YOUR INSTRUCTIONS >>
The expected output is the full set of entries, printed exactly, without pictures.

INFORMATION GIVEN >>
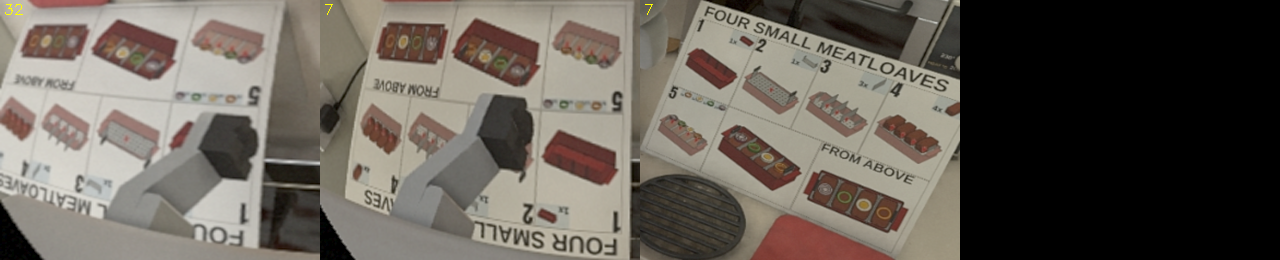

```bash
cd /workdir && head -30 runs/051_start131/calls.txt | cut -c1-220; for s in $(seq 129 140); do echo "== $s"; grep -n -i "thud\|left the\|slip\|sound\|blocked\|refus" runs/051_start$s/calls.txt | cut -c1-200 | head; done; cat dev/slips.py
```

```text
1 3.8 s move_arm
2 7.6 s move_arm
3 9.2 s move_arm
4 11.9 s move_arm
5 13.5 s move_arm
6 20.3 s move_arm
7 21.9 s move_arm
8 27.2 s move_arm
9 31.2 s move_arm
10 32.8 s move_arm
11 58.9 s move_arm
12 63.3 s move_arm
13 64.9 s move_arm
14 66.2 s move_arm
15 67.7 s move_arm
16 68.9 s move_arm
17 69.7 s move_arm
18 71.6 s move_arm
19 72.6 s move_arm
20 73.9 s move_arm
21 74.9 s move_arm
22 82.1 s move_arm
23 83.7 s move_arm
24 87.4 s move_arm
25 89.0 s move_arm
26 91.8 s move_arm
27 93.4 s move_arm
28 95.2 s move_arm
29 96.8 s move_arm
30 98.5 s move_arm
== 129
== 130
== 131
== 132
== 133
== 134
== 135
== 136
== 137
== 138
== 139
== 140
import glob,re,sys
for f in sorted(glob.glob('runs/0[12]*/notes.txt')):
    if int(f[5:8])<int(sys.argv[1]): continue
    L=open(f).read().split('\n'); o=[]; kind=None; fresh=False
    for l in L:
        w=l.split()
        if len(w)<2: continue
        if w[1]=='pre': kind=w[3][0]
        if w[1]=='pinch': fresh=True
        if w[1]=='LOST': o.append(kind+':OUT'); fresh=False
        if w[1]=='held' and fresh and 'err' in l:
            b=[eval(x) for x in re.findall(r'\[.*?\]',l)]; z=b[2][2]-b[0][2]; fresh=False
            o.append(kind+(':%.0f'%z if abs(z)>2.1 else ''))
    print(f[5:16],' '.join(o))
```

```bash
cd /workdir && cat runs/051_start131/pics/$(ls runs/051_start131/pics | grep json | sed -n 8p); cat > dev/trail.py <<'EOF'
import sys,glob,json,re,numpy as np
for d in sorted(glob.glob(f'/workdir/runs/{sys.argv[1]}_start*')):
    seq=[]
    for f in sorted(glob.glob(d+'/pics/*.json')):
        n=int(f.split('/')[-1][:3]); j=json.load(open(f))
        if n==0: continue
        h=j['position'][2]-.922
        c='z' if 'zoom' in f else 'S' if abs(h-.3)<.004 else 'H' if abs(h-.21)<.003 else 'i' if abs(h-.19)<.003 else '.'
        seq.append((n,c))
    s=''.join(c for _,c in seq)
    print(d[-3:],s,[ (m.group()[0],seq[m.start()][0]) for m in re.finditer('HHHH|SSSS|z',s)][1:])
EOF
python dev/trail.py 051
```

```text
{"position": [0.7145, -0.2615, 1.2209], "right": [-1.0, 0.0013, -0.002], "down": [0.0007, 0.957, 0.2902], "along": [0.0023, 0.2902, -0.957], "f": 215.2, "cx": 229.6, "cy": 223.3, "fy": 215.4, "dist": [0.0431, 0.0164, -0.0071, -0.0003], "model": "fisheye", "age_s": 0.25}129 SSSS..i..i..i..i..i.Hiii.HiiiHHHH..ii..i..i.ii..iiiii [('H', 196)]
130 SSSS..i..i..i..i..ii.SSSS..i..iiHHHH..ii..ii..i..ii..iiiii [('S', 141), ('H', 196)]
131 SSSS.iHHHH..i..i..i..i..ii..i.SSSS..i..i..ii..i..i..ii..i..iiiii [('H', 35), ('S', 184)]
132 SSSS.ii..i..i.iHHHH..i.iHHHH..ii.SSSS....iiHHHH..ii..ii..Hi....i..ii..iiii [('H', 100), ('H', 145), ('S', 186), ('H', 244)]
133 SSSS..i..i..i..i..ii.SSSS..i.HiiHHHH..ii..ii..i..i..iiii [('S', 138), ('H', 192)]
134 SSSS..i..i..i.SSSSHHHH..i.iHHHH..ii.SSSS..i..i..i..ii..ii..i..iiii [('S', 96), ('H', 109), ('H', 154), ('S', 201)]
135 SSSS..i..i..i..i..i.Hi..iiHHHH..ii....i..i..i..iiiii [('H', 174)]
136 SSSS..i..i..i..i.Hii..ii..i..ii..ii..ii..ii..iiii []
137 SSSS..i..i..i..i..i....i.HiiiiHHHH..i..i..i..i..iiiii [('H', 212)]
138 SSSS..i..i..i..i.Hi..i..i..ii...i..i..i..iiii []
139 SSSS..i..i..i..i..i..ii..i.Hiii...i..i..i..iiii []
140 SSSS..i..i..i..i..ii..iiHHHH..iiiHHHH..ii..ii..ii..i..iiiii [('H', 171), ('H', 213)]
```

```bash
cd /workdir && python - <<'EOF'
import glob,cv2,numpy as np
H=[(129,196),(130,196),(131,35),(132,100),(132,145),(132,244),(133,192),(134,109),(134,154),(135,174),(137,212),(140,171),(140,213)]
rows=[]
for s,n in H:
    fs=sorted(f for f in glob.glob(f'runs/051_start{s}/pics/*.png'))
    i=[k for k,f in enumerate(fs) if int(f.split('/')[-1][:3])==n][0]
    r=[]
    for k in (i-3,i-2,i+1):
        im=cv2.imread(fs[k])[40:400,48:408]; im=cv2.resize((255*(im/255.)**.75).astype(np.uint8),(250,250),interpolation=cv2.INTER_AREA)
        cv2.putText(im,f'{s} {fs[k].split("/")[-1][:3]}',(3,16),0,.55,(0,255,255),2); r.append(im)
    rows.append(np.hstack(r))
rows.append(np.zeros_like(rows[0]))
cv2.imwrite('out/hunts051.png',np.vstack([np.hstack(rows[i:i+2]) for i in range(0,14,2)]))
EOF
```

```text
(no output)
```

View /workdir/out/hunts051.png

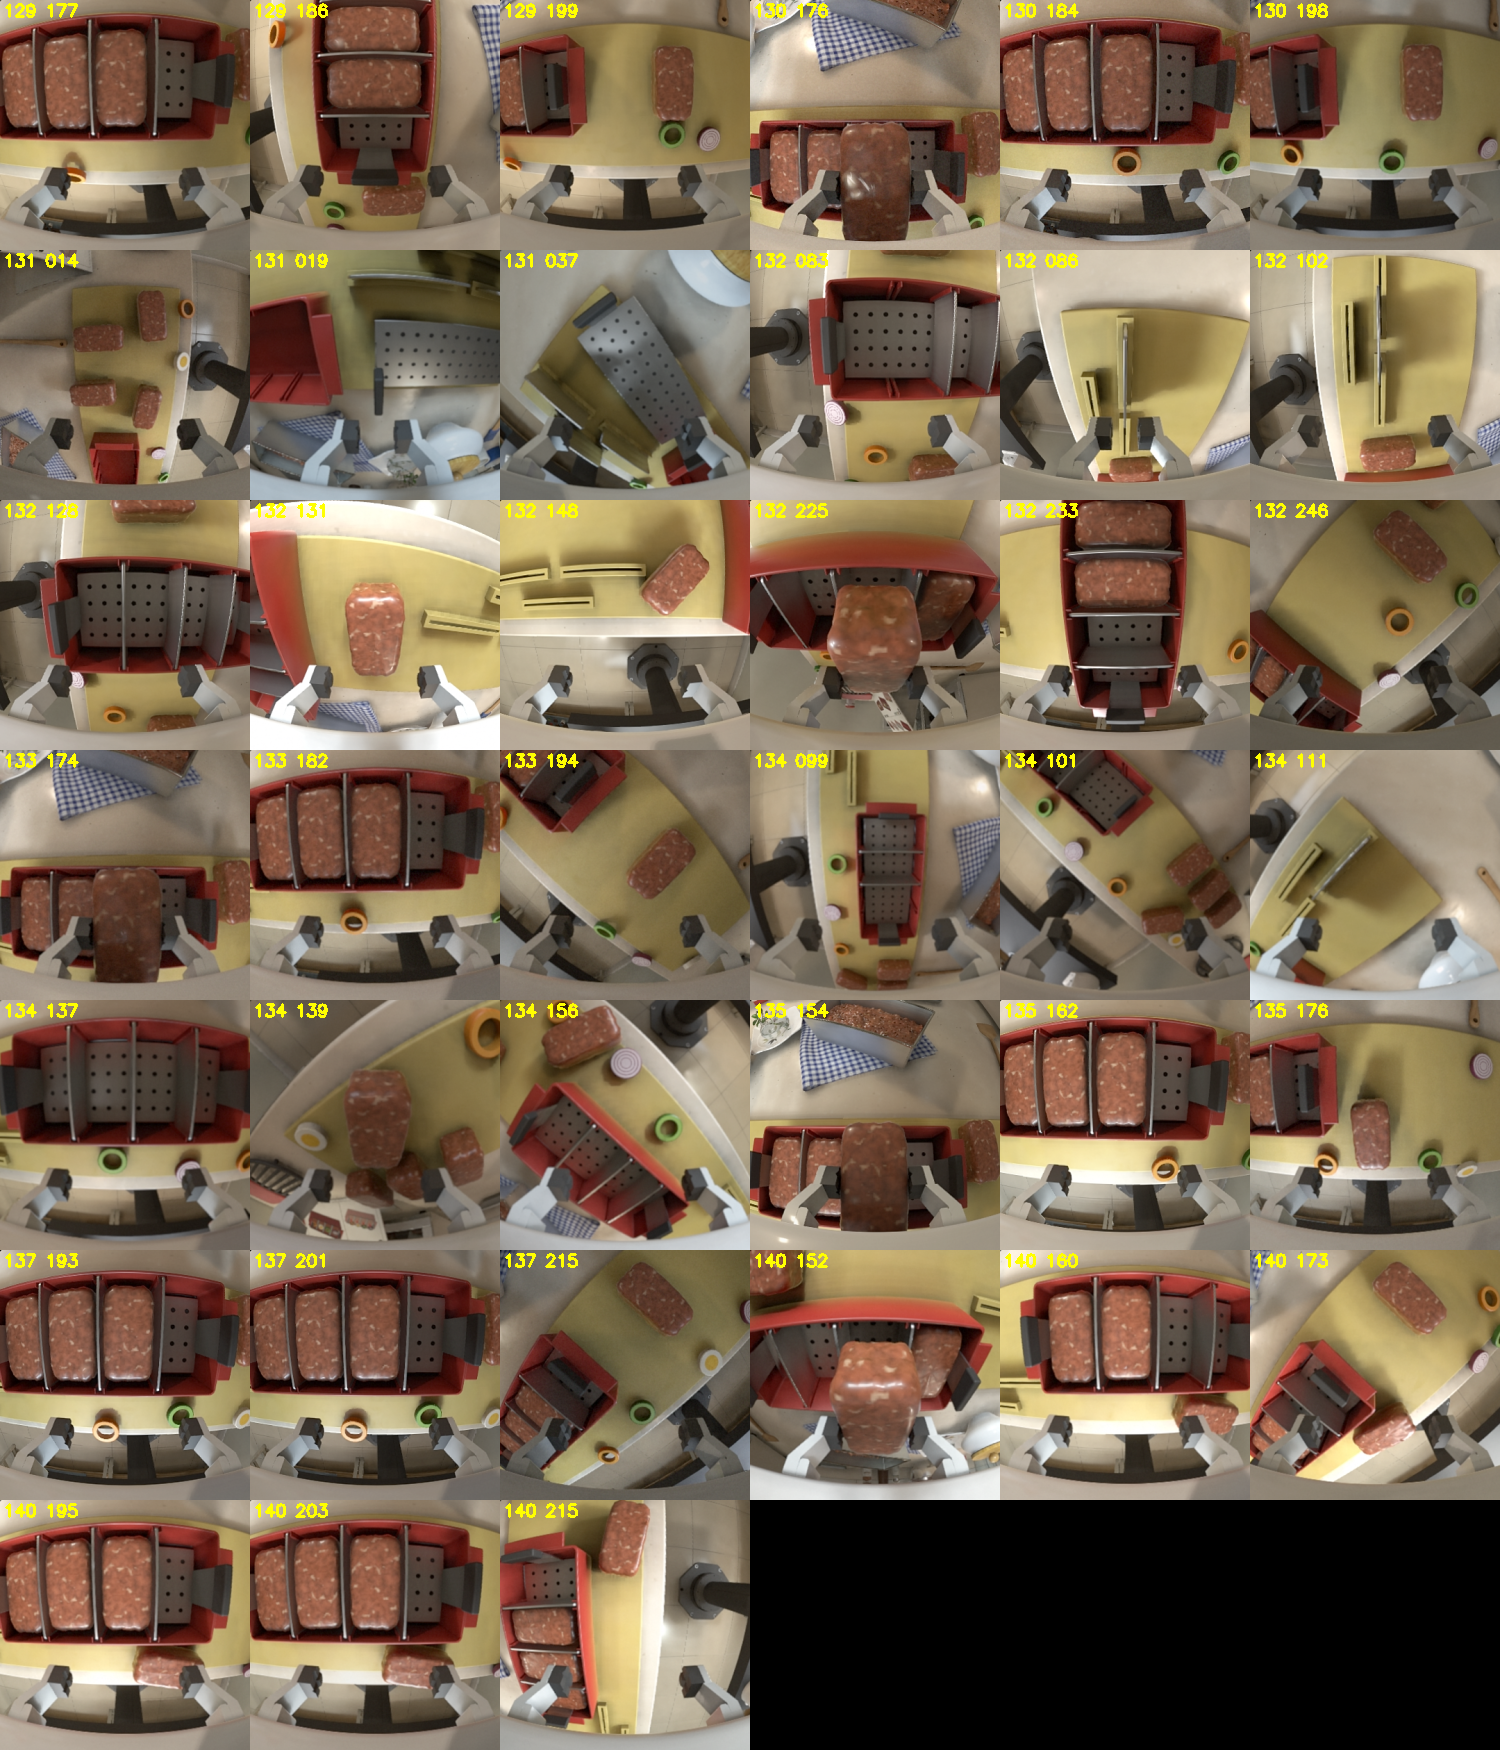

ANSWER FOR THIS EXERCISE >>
```bash
cd /workdir && head -30 runs/051_start131/calls.txt | cut -c1-220; for s in $(seq 129 140); do echo "== $s"; grep -n -i "thud\|left the\|slip\|sound\|blocked\|refus" runs/051_start$s/calls.txt | cut -c1-200 | head; done; cat dev/slips.py
```

```text
1 3.8 s move_arm
2 7.6 s move_arm
3 9.2 s move_arm
4 11.9 s move_arm
5 13.5 s move_arm
6 20.3 s move_arm
7 21.9 s move_arm
8 27.2 s move_arm
9 31.2 s move_arm
10 32.8 s move_arm
11 58.9 s move_arm
12 63.3 s move_arm
13 64.9 s move_arm
14 66.2 s move_arm
15 67.7 s move_arm
16 68.9 s move_arm
17 69.7 s move_arm
18 71.6 s move_arm
19 72.6 s move_arm
20 73.9 s move_arm
21 74.9 s move_arm
22 82.1 s move_arm
23 83.7 s move_arm
24 87.4 s move_arm
25 89.0 s move_arm
26 91.8 s move_arm
27 93.4 s move_arm
28 95.2 s move_arm
29 96.8 s move_arm
30 98.5 s move_arm
== 129
== 130
== 131
== 132
== 133
== 134
== 135
== 136
== 137
== 138
== 139
== 140
import glob,re,sys
for f in sorted(glob.glob('runs/0[12]*/notes.txt')):
    if int(f[5:8])<int(sys.argv[1]): continue
    L=open(f).read().split('\n'); o=[]; kind=None; fresh=False
    for l in L:
        w=l.split()
        if len(w)<2: continue
        if w[1]=='pre': kind=w[3][0]
        if w[1]=='pinch': fresh=True
        if w[1]=='LOST': o.append(kind+':OUT'); fresh=False
        if w[1]=='held' and fresh and 'err' in l:
            b=[eval(x) for x in re.findall(r'\[.*?\]',l)]; z=b[2][2]-b[0][2]; fresh=False
            o.append(kind+(':%.0f'%z if abs(z)>2.1 else ''))
    print(f[5:16],' '.join(o))
```

```bash
cd /workdir && cat runs/051_start131/pics/$(ls runs/051_start131/pics | grep json | sed -n 8p); cat > dev/trail.py <<'EOF'
import sys,glob,json,re,numpy as np
for d in sorted(glob.glob(f'/workdir/runs/{sys.argv[1]}_start*')):
    seq=[]
    for f in sorted(glob.glob(d+'/pics/*.json')):
        n=int(f.split('/')[-1][:3]); j=json.load(open(f))
        if n==0: continue
        h=j['position'][2]-.922
        c='z' if 'zoom' in f else 'S' if abs(h-.3)<.004 else 'H' if abs(h-.21)<.003 else 'i' if abs(h-.19)<.003 else '.'
        seq.append((n,c))
    s=''.join(c for _,c in seq)
    print(d[-3:],s,[ (m.group()[0],seq[m.start()][0]) for m in re.finditer('HHHH|SSSS|z',s)][1:])
EOF
python dev/trail.py 051
```

```text
{"position": [0.7145, -0.2615, 1.2209], "right": [-1.0, 0.0013, -0.002], "down": [0.0007, 0.957, 0.2902], "along": [0.0023, 0.2902, -0.957], "f": 215.2, "cx": 229.6, "cy": 223.3, "fy": 215.4, "dist": [0.0431, 0.0164, -0.0071, -0.0003], "model": "fisheye", "age_s": 0.25}129 SSSS..i..i..i..i..i.Hiii.HiiiHHHH..ii..i..i.ii..iiiii [('H', 196)]
130 SSSS..i..i..i..i..ii.SSSS..i..iiHHHH..ii..ii..i..ii..iiiii [('S', 141), ('H', 196)]
131 SSSS.iHHHH..i..i..i..i..ii..i.SSSS..i..i..ii..i..i..ii..i..iiiii [('H', 35), ('S', 184)]
132 SSSS.ii..i..i.iHHHH..i.iHHHH..ii.SSSS....iiHHHH..ii..ii..Hi....i..ii..iiii [('H', 100), ('H', 145), ('S', 186), ('H', 244)]
133 SSSS..i..i..i..i..ii.SSSS..i.HiiHHHH..ii..ii..i..i..iiii [('S', 138), ('H', 192)]
134 SSSS..i..i..i.SSSSHHHH..i.iHHHH..ii.SSSS..i..i..i..ii..ii..i..iiii [('S', 96), ('H', 109), ('H', 154), ('S', 201)]
135 SSSS..i..i..i..i..i.Hi..iiHHHH..ii....i..i..i..iiiii [('H', 174)]
136 SSSS..i..i..i..i.Hii..ii..i..ii..ii..ii..ii..iiii []
137 SSSS..i..i..i..i..i....i.HiiiiHHHH..i..i..i..i..iiiii [('H', 212)]
138 SSSS..i..i..i..i.Hi..i..i..ii...i..i..i..iiii []
139 SSSS..i..i..i..i..i..ii..i.Hiii...i..i..i..iiii []
140 SSSS..i..i..i..i..ii..iiHHHH..iiiHHHH..ii..ii..ii..i..iiiii [('H', 171), ('H', 213)]
```

```bash
cd /workdir && python - <<'EOF'
import glob,cv2,numpy as np
H=[(129,196),(130,196),(131,35),(132,100),(132,145),(132,244),(133,192),(134,109),(134,154),(135,174),(137,212),(140,171),(140,213)]
rows=[]
for s,n in H:
    fs=sorted(f for f in glob.glob(f'runs/051_start{s}/pics/*.png'))
    i=[k for k,f in enumerate(fs) if int(f.split('/')[-1][:3])==n][0]
    r=[]
    for k in (i-3,i-2,i+1):
        im=cv2.imread(fs[k])[40:400,48:408]; im=cv2.resize((255*(im/255.)**.75).astype(np.uint8),(250,250),interpolation=cv2.INTER_AREA)
        cv2.putText(im,f'{s} {fs[k].split("/")[-1][:3]}',(3,16),0,.55,(0,255,255),2); r.append(im)
    rows.append(np.hstack(r))
rows.append(np.zeros_like(rows[0]))
cv2.imwrite('out/hunts051.png',np.vstack([np.hstack(rows[i:i+2]) for i in range(0,14,2)]))
EOF
```

```text
(no output)
```

View /workdir/out/hunts051.png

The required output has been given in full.